MEASUREMENT OF CHOROIDAL VASCULARITY INDEX AND CHOROIDAL THICKNESS USING DEEP LEARNING-BASED METHODS WITH SWEPT-SOURCE OPTICAL COHERENCE TOMOGRAPHY


Arkan I., Cakır A., KARSLIGİL M. E., Karataş G., Capar O., ASLAN M., ...Daha Fazla

Retina (Philadelphia, Pa.), cilt.46, sa.4, ss.671-681, 2026 (SCI-Expanded, Scopus) identifier identifier identifier

  • Yayın Türü: Makale / Tam Makale
  • Cilt numarası: 46 Sayı: 4
  • Basım Tarihi: 2026
  • Doi Numarası: 10.1097/iae.0000000000004733
  • Dergi Adı: Retina (Philadelphia, Pa.)
  • Derginin Tarandığı İndeksler: Science Citation Index Expanded (SCI-EXPANDED), Scopus, BIOSIS, EMBASE, MEDLINE
  • Sayfa Sayıları: ss.671-681
  • Anahtar Kelimeler: artificial intelligence, choroidal thickness, choroidal vascularity index, deep learning
  • Yıldız Teknik Üniversitesi Adresli: Evet

Özet

PURPOSE: In this study, we aimed to fully automate the measurement of choroidal thickness and choroidal vascularity index in images obtained using swept source optical coherence tomography with the aid of deep learning-based artificial intelligence. METHODS: Seven hundred and ninety-one swept source optical coherence tomography images obtained from 652 patients were included in the study. Optical coherence tomography images of healthy people or patient with ocular disease aged 18 years and older were included in the study. Of the data set created by labeling 791 images, 474 (59%) were used for model training, 237 (29%) images were used for validation, and 80 (10%) images were used for testing model. An artificial intelligence model was created using the convolutional neural network algorithm to detect the choroidal region and calculate the choroidal thickness. Then, choroidal vascularity index was calculated with the threshold method. Labeled images were introduced to the model, allowing the model to train itself and then testing the model with the images reserved for testing. RESULTS: The model was tested with 80 images. Accuracy, mean absolute error, intersection over union, and area under curve metrics were used to evaluate the model.

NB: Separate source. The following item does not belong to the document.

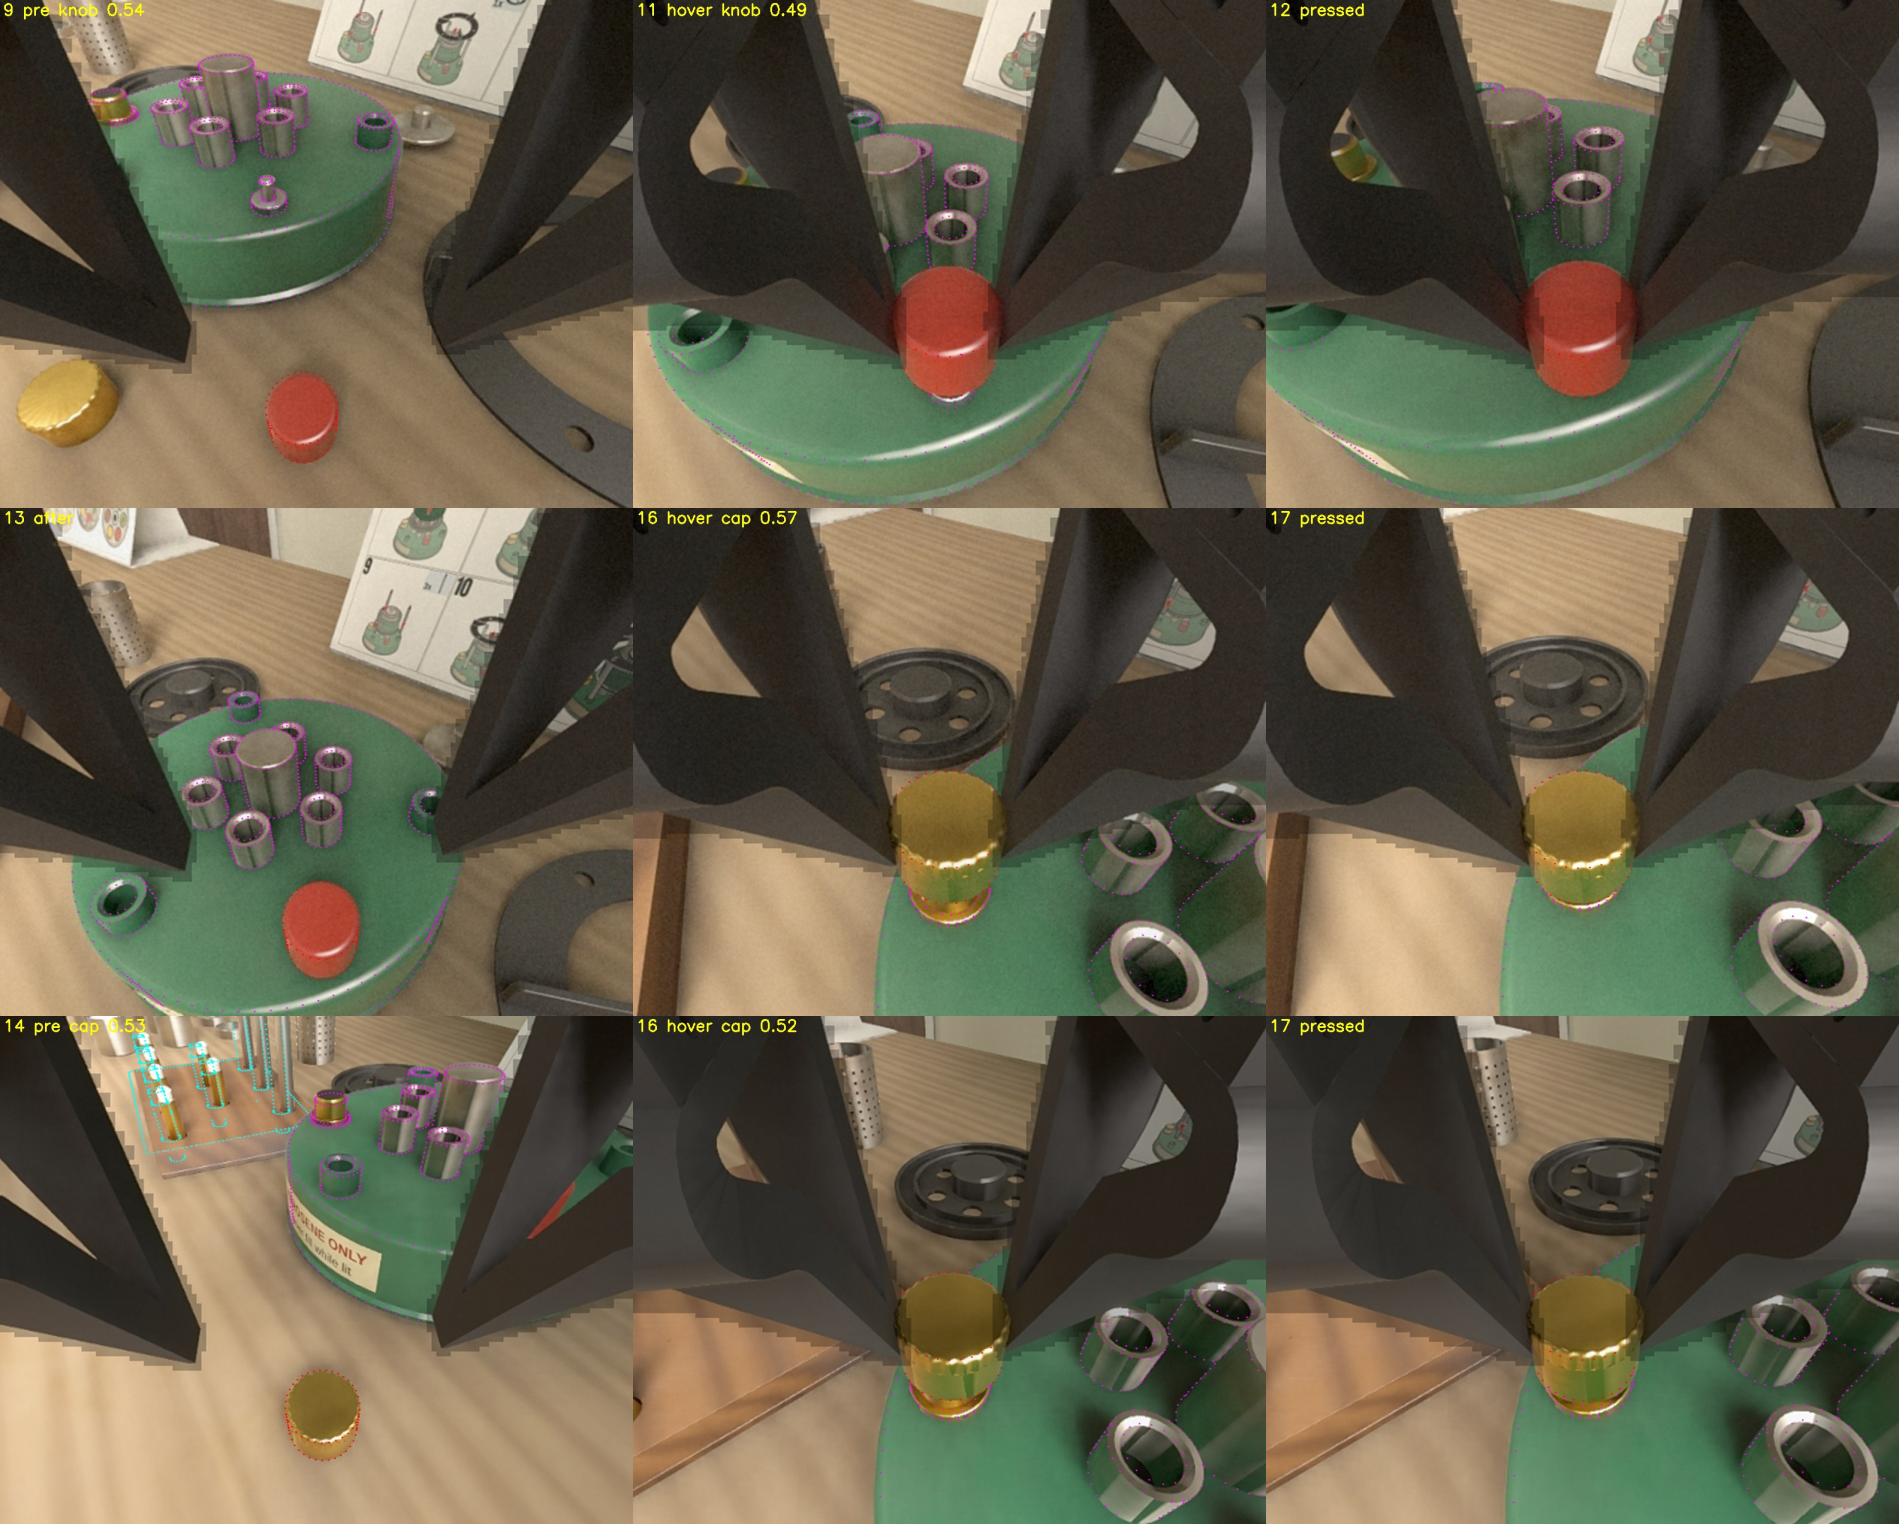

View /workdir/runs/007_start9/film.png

While the accuracy value of the model in calculating the choroidal region thickness was found to be 0.96955, the mean absolute error was found to be 0.0286, intersection over union was 0.9249, and area under curve was 0.9941. In the evaluation made between two experienced ophthalmologists and the model for choroidal thickness, the intraclass correlation coefficient value was found to be 0.987 (0.979-0.993). CONCLUSION: The results obtained showed that the calculation of choroidal thickness and choroidal vascularity index can be automated with the help of artificial intelligence and be highly effective.